En rose, la fameuse préchambre de combustion. Une première bougie enflamme le mélange air-essence, qui se propage ensuite via un conduit.

Efficience et performance
Outre l’efficience et le respect des normes antipollution les plus sévères, Maserati vise avant tout la performance. Et le Nettuno brille dans ce domaine. Le constructeur italien annonce des valeurs de pointe de 630 ch et 730 Nm, à un régime maximal de 8000 tr/min. La consommation spécifique de carburant s’élèverait à 289 g/kWh, ce qui constitue un record dans cette classe de puissance.

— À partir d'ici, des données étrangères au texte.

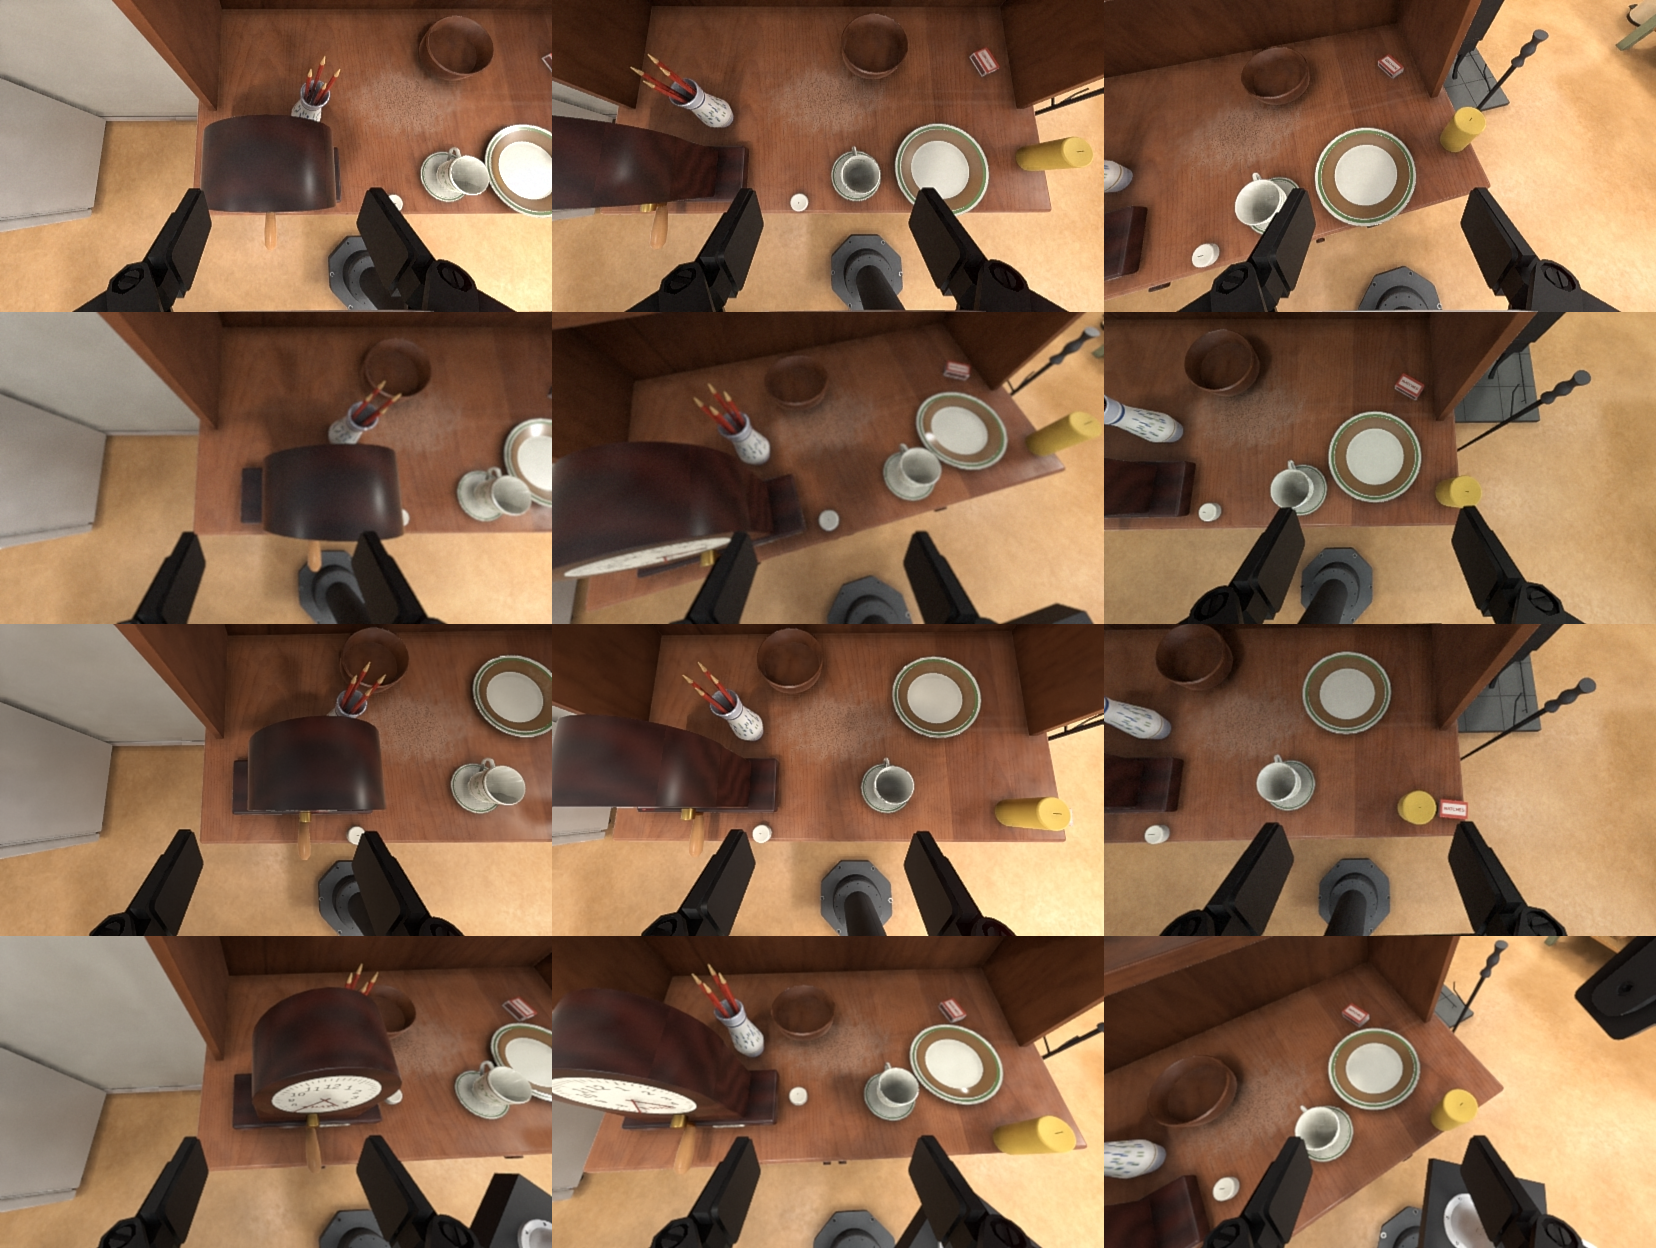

Le recours à une deuxième bougie d’allumage dans la chambre de combustion et à une combinaison d’injection directe et indirecte, pour rendre ce moteur docile même à bas régimes et sous faible charge, témoigne du savoir-faire du personnel de Modène.

Un tel développement présentait un haut niveau de risques, car un échec à rejoindre les ambitieux objectifs aurait signé la mort de la future sportive du trident. Heureusement, tous ces efforts se sont révélés payants. Car le Nettuno ne propulsera pas seulement la supercar MC20. A l’avenir, on retrouvera ce propulseur V6 innovant sous le capot de toutes les nouvelles Maserati, probablement aussi en combinaison avec une assistance électrique (hybridation légère). Mais pas dans le cas de la MC20, qui est censée permettre à la marque de revenir en compétition. Là, performance et légèreté sont des critères prioritaires et décisifs pour la victoire.